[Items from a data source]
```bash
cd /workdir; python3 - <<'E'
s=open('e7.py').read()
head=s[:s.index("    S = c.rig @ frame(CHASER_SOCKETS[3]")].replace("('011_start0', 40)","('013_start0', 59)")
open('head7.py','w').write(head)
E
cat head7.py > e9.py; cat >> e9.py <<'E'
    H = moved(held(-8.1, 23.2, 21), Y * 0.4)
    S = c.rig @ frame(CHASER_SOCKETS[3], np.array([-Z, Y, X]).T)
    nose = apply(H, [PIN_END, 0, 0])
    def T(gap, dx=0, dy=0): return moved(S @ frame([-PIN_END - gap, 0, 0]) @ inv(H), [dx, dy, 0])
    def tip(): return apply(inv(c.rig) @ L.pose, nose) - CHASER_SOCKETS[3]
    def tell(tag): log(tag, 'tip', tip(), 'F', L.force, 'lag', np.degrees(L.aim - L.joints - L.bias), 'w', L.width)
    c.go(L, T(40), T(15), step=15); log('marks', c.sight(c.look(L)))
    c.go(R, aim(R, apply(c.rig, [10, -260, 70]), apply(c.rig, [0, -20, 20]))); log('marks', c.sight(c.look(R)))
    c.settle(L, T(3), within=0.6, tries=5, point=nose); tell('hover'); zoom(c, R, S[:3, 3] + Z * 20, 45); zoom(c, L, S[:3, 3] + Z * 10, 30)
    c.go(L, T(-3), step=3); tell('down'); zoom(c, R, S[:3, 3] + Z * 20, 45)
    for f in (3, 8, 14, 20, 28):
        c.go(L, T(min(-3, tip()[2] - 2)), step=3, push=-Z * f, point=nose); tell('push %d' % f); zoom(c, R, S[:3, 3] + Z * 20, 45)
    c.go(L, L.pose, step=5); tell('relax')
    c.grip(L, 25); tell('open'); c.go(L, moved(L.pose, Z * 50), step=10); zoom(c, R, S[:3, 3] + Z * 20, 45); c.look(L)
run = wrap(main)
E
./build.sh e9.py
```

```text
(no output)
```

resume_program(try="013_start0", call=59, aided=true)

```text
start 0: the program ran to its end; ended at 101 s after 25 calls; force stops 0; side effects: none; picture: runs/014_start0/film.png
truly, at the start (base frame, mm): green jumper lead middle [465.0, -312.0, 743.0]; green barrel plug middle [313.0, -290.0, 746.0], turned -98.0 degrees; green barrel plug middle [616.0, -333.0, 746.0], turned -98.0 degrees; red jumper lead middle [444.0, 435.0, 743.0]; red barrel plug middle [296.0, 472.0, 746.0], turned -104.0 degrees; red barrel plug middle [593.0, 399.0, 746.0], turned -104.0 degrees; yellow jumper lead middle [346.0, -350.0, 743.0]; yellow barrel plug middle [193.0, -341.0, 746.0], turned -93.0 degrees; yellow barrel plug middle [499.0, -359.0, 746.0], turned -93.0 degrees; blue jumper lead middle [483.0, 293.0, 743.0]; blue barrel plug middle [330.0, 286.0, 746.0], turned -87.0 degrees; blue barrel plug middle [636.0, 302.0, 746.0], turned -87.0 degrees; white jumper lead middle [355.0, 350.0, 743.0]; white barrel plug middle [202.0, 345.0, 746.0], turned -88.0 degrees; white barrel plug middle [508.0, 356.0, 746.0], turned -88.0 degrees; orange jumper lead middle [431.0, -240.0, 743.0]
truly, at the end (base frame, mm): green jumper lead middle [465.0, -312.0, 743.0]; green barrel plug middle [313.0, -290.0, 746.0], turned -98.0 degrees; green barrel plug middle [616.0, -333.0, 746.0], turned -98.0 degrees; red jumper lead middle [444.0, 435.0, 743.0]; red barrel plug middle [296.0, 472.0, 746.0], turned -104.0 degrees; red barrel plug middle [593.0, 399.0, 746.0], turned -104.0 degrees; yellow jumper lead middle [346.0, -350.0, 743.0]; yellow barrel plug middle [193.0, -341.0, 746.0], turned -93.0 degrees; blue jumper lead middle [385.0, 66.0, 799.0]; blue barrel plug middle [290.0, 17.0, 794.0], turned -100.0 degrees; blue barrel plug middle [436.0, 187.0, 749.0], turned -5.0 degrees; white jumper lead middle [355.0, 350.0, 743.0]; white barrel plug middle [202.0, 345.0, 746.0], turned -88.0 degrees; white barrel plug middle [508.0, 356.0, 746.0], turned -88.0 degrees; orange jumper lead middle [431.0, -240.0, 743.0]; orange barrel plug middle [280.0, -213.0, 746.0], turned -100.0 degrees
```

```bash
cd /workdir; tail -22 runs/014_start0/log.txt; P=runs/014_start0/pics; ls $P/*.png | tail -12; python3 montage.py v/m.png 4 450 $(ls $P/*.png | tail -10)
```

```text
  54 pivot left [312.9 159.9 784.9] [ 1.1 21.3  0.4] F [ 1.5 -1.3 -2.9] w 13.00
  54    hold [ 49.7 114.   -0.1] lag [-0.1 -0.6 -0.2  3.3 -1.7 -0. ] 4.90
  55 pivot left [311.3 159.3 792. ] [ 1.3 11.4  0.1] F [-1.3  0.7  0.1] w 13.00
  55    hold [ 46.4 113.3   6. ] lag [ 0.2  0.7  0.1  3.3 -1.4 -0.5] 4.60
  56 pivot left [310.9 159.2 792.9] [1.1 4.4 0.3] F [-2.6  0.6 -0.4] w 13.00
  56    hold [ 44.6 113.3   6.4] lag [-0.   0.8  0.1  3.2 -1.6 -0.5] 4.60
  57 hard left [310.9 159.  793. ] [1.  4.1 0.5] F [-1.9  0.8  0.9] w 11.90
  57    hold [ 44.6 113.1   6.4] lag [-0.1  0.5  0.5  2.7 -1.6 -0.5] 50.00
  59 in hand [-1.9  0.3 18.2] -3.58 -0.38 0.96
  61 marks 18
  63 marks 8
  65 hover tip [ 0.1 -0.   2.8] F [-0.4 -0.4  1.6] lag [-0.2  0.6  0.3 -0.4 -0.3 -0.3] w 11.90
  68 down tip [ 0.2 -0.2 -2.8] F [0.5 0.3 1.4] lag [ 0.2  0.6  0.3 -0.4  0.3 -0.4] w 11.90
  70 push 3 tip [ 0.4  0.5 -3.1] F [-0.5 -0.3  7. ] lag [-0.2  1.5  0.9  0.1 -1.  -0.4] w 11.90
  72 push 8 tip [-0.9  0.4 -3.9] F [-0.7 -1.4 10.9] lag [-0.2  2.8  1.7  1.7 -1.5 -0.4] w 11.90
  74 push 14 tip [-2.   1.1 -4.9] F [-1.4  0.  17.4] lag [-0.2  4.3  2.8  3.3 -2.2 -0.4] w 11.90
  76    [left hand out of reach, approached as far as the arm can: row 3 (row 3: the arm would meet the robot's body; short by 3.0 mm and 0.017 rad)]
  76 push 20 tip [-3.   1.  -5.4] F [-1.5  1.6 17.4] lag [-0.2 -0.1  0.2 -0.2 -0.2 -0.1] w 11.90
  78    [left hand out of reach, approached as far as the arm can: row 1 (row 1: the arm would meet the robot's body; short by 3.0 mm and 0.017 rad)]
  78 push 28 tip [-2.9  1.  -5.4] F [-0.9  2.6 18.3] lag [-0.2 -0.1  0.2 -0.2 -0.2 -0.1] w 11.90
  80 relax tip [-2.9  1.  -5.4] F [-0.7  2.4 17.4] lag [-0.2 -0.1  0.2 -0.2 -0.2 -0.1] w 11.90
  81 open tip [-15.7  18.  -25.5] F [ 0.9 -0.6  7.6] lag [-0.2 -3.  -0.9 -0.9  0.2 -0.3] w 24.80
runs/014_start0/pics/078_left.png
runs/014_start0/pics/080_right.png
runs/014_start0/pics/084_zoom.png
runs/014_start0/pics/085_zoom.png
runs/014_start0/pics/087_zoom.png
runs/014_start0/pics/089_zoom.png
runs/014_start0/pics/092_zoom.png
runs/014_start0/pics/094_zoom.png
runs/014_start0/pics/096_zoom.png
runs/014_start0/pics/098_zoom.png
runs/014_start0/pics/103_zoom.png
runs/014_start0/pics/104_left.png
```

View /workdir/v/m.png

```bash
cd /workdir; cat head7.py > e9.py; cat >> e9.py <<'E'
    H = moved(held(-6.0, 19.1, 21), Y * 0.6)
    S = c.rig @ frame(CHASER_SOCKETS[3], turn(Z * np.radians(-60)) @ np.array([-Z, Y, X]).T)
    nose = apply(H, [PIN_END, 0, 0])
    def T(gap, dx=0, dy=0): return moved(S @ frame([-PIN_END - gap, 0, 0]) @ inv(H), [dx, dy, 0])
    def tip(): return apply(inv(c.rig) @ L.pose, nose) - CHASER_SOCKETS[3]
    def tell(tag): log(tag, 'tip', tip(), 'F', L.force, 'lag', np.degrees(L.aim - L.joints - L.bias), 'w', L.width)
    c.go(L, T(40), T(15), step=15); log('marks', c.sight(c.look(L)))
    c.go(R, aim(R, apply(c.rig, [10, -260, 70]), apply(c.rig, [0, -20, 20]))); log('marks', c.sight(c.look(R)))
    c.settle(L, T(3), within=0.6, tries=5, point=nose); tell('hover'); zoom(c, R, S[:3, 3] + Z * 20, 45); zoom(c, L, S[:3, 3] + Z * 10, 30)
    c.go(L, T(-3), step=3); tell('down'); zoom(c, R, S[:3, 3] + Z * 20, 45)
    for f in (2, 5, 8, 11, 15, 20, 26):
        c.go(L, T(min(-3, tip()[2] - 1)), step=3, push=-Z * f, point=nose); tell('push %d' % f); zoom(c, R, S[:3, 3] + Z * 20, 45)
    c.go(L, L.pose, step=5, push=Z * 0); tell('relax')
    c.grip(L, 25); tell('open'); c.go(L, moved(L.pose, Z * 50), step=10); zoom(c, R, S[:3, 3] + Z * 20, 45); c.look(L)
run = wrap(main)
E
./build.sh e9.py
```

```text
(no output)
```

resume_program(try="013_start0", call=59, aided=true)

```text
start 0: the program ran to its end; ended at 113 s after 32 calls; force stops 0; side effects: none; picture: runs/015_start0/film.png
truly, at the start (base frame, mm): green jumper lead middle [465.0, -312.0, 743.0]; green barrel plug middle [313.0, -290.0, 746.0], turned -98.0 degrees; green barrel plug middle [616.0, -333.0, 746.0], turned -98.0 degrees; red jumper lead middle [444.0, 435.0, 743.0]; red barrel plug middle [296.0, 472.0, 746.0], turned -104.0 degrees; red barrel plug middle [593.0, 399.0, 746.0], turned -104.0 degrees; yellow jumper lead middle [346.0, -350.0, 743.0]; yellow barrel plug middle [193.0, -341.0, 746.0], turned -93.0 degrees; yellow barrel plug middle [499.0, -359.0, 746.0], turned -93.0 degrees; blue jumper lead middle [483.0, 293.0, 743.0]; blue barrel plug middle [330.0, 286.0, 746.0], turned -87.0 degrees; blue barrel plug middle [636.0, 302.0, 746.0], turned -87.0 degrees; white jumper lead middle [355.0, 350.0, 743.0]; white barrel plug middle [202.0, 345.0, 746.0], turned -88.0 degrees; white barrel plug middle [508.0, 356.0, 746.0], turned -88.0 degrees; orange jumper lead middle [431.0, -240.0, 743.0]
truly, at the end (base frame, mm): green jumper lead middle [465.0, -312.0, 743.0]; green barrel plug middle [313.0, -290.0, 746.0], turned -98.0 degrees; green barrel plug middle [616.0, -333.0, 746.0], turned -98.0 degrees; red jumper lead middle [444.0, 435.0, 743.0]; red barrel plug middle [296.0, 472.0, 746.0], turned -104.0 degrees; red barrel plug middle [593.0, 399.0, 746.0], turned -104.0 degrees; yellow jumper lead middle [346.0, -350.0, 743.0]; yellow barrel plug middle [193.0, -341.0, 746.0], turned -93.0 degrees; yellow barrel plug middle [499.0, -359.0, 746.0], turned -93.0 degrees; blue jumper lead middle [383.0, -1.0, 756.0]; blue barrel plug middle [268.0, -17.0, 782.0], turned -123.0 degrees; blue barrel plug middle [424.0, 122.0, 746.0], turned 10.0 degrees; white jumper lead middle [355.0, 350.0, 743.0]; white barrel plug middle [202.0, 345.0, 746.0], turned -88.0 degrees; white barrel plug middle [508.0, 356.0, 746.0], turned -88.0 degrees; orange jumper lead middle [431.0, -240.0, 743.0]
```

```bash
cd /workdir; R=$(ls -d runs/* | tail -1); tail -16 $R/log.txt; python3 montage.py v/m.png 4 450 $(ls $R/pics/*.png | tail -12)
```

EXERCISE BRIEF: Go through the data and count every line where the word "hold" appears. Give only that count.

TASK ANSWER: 4